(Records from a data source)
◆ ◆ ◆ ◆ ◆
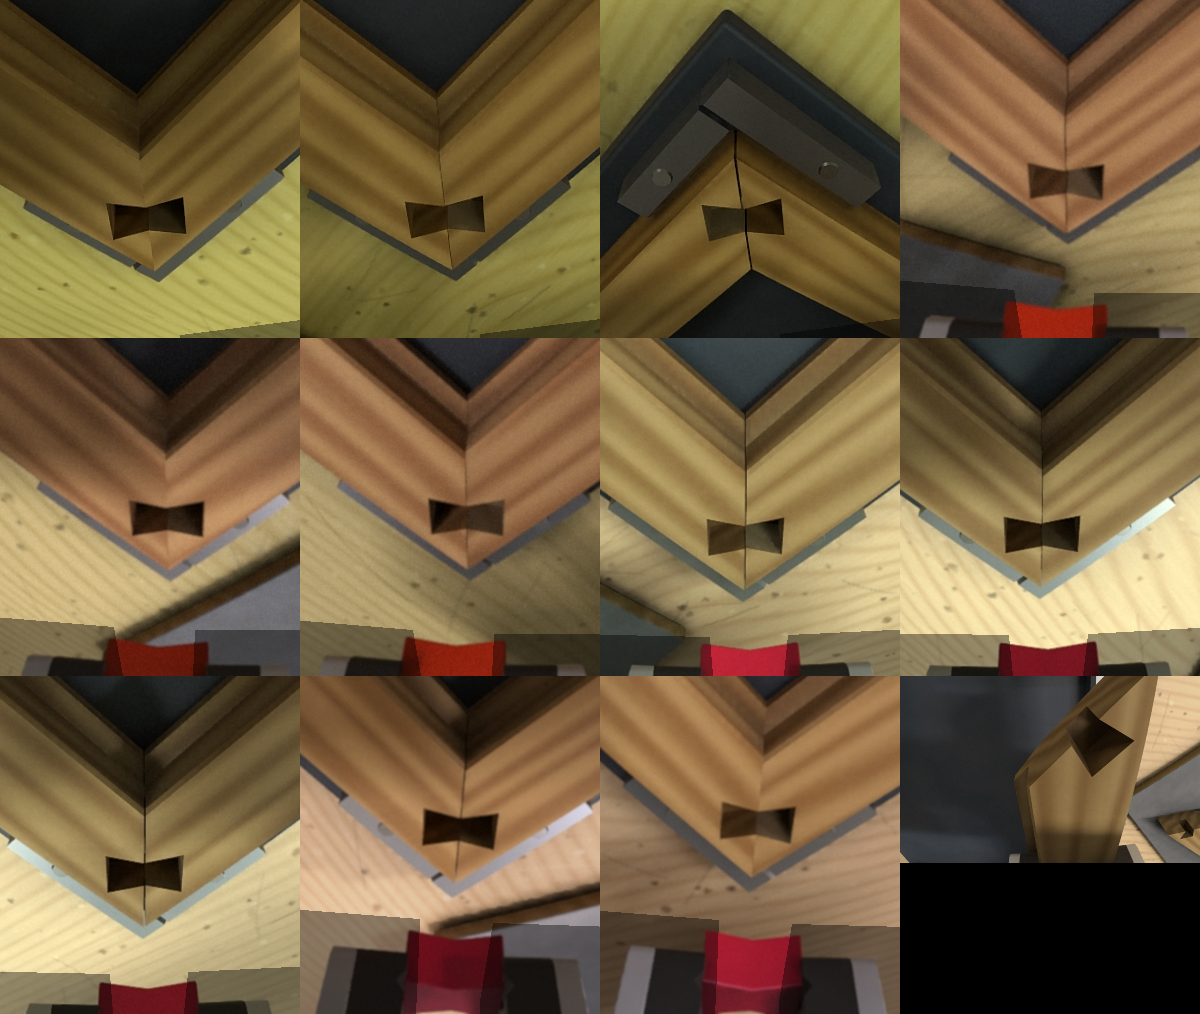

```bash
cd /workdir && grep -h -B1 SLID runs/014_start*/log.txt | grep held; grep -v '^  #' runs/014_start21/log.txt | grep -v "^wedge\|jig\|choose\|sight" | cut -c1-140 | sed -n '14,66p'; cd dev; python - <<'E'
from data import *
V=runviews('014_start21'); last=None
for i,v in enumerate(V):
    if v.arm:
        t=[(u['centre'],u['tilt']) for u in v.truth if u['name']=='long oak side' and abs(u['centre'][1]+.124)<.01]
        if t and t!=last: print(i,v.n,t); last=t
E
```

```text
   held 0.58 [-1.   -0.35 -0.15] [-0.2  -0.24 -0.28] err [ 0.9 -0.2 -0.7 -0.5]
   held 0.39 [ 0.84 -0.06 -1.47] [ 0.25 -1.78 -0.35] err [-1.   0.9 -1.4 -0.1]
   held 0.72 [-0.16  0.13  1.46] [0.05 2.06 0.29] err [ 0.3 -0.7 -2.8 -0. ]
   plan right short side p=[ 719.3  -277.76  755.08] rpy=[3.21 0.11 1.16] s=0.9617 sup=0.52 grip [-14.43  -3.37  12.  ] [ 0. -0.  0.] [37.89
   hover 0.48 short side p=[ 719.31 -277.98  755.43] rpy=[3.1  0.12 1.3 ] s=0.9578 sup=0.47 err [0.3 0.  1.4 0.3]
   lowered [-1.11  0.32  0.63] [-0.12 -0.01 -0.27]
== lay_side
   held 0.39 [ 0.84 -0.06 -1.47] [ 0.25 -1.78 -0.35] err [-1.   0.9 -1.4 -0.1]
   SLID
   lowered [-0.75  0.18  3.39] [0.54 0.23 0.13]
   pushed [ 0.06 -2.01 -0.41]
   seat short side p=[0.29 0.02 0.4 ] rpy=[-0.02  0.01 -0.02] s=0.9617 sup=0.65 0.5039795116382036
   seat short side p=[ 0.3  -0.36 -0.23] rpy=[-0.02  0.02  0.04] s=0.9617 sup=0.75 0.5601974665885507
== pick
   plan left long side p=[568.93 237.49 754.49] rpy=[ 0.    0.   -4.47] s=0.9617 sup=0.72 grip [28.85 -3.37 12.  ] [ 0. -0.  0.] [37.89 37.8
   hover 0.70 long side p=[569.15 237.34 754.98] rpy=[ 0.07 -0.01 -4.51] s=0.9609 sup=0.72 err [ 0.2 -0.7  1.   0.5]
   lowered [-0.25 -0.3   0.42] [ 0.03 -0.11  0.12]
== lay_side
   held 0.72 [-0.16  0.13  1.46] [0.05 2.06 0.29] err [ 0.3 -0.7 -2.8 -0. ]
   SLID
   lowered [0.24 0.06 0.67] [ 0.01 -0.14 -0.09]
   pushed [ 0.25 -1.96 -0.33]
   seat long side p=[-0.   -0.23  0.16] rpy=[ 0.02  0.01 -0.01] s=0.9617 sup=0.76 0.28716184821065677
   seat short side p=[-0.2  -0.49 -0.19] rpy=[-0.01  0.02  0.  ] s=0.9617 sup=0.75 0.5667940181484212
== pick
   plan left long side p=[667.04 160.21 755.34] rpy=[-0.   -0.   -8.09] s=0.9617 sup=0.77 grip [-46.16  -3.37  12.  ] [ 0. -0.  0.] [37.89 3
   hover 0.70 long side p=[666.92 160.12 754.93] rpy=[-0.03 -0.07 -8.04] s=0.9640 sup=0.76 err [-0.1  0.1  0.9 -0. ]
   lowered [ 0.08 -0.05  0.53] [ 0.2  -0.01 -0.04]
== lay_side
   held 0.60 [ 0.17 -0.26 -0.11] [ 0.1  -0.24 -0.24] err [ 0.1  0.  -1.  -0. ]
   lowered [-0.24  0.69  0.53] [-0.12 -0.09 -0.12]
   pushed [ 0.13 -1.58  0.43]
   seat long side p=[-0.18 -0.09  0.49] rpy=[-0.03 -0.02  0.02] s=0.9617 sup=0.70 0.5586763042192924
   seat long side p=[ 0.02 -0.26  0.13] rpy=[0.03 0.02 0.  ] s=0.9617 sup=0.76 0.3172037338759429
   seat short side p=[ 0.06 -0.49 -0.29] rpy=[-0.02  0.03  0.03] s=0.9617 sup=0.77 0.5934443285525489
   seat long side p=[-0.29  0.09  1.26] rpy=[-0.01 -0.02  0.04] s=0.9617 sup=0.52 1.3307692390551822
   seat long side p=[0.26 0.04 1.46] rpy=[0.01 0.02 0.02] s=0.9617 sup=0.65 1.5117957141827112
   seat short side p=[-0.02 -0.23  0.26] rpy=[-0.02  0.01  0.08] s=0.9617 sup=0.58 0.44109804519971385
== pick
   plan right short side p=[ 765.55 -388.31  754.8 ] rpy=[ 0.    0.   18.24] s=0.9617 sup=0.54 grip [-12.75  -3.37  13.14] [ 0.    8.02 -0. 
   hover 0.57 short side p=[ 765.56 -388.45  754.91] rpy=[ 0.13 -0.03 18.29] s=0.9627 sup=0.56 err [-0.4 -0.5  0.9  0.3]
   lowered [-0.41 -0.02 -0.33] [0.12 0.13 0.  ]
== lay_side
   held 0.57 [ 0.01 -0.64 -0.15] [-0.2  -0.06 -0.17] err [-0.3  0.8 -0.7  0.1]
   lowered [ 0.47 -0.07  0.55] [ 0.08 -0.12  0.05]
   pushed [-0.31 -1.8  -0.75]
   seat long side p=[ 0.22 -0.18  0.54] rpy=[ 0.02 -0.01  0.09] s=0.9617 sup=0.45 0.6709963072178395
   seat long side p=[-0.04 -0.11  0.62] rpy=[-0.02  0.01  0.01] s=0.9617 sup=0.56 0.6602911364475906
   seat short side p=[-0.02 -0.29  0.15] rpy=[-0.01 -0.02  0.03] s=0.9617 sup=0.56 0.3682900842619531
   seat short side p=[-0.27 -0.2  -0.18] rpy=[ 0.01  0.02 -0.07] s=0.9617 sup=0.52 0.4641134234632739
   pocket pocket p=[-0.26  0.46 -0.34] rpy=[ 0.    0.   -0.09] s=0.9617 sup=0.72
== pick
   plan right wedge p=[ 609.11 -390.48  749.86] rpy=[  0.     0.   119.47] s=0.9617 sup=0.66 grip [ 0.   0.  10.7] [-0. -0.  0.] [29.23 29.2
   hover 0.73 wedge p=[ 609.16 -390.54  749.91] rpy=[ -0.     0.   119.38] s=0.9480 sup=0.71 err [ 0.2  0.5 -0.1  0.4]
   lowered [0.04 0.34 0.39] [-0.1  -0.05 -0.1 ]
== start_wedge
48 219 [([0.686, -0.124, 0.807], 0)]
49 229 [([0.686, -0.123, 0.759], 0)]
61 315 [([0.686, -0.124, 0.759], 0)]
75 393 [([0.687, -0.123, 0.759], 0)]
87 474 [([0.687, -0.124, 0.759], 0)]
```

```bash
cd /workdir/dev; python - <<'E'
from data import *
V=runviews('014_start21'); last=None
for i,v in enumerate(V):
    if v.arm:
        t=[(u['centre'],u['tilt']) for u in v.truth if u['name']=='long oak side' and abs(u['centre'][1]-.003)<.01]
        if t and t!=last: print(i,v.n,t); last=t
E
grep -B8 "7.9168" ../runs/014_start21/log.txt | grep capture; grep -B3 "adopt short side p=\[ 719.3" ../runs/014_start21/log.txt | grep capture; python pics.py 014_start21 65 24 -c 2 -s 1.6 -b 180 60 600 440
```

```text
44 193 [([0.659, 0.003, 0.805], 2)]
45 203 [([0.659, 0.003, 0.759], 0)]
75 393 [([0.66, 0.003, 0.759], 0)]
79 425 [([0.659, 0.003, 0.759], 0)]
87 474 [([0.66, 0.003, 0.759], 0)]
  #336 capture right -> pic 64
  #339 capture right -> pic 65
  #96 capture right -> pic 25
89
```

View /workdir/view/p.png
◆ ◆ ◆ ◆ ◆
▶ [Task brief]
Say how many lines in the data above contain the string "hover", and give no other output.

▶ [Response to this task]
5